A SEGA e o Ryu Ga Gotoku Studio estão numa clara missão. Querem que a série Yakuza, agora rebaptizada em Like a Dragon se torne numa fonte de sucesso (e dinheiro). Assim o título Like a Dragon: Infinite Wealth tem um duplo sentido.

Duvidamos que este jogo se torne realmente uma fonte “infinita” de riqueza para as empresas mas, certamente é um contributo sério para a popularidade do momento. A série clássica Yakuza é uma das minhas preferidas no género JRPG com elementos de acção. Adorei também os spin-offs recentes Like a Dragon: Ishin e Like a Dragon: Gaiden ou até os “primos” da série Judgement. Contudo, este mais recente título que vamos analisar hoje não é, de todo, um spin-off, é mesmo o jogo principal nesta série que, efectivamente, continua o legado dos míticos Yakuza. Se leram a minha análise ao anterior Yakuza: Like a Dragon, o tal que gerou a dolorosa transição para Ichiban Kasuga, concluirão que as mudanças até foram positivas, mantendo reservas nos elementos mais profundos do Role Play, o combate por turnos e as lógicas de personalidade, de empregos e de classes.
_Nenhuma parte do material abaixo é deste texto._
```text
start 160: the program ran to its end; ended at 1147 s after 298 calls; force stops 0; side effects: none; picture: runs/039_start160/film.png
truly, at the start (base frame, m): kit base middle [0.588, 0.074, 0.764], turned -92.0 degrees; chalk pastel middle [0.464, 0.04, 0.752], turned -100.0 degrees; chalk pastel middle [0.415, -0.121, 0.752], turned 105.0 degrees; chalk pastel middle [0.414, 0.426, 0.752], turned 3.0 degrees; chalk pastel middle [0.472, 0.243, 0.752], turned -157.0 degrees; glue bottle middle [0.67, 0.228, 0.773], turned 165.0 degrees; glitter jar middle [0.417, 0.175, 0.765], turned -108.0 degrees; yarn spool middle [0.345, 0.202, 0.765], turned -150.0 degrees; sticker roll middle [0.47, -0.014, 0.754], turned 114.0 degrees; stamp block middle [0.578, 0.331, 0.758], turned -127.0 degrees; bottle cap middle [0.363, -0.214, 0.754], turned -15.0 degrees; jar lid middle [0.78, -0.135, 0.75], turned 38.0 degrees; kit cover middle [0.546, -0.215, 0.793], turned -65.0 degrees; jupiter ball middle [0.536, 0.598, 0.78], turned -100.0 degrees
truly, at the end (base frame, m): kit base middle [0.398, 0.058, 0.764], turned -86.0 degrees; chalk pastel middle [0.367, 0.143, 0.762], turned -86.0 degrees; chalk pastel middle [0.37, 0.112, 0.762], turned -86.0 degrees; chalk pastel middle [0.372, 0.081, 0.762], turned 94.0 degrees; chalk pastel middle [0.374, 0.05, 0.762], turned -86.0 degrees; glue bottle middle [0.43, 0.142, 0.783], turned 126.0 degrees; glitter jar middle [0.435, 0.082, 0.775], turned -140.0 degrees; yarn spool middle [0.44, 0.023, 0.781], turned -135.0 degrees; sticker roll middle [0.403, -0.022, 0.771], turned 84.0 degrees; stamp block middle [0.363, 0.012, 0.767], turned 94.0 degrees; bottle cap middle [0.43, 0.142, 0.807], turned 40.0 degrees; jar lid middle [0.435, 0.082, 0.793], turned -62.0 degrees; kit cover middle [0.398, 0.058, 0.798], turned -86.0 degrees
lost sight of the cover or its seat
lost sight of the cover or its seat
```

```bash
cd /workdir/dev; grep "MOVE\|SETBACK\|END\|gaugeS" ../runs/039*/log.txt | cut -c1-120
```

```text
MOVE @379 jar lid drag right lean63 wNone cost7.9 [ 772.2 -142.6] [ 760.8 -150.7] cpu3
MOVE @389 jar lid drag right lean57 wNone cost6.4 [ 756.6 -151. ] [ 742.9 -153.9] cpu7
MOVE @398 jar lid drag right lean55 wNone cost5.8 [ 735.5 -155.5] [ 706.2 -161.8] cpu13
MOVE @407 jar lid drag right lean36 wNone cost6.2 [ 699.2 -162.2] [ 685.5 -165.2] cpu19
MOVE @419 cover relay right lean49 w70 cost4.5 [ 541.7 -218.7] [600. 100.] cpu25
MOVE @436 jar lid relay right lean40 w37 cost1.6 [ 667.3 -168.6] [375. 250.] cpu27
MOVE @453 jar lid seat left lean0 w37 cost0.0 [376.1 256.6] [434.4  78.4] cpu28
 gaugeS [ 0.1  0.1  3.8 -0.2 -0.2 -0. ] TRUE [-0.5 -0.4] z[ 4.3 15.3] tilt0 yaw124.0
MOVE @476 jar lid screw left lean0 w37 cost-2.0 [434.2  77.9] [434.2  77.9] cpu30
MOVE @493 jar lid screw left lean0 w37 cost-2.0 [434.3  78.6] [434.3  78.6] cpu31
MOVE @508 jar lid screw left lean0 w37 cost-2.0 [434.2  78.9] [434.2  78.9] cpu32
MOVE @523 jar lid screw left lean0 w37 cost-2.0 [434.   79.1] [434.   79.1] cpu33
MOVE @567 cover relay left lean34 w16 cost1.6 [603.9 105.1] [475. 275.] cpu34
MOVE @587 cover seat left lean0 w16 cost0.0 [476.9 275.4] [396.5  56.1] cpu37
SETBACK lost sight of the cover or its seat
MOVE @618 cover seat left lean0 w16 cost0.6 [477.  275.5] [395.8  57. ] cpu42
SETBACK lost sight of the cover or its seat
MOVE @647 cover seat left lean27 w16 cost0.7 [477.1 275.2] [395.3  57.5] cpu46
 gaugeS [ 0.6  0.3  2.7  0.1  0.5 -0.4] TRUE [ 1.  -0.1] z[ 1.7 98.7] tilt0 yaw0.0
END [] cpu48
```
A prova do sucesso, porém, tem de vir de Infinite Wealth.

O grande segredo destes jogos, é a complexa e profunda envolvência do jogador na história. Não só ao nível de decisões mas também ao nível de acções tipicamente mundanas, sem esquecer a história que é dramaticamente contada a cada cena intermédia, cada diálogo e cada interacção. Como em tudo o que nos chega das terras do Sol Nascente, porém, é um enorme choque cultural, criando momentos incrivelmente caricatos (ou, se quiserem, “cringe”) na nossa perspectiva ocidental. Infelizmente, o jogo anterior de Ichiban capitalizou demais nesse tom caricato, algo presente nos anteriores Yakuza mas claramente reduzido nessa anterior série, num contraste que considero bem equilibrado com o tom mais sombrio desses jogos clássicos.

A nova história de Infinite Wealth é uma capitalização nessa “sillyness” que separa a história de Kazuma Kiryu e Ichiban Kasuga. O primeiro é um ex-criminoso numa história de redenção e busca pela justiça e pela vida humilde. O outro é também um ex-criminoso, igualmente em busca de algo melhor para si. Contudo, o que os torna tão diferentes é que Ichi é uma personagem “funil” de imensos estereótipos narrativos, por vezes enterrado demais no conceito do comic relief constante, um autêntico “saco de boxe” dos argumentistas para lhe dar um novo golpe de carácter em toda e qualquer oportunidade. Isto resulta numa série de momentos em que temos empatia pelo protagonista, seguida de uma desconexão provocada por uma mera piada fácil. O mesmo acontece nos momentos mais “bad-ass”, muito longe da imagem austera criada em torno de Kiryu.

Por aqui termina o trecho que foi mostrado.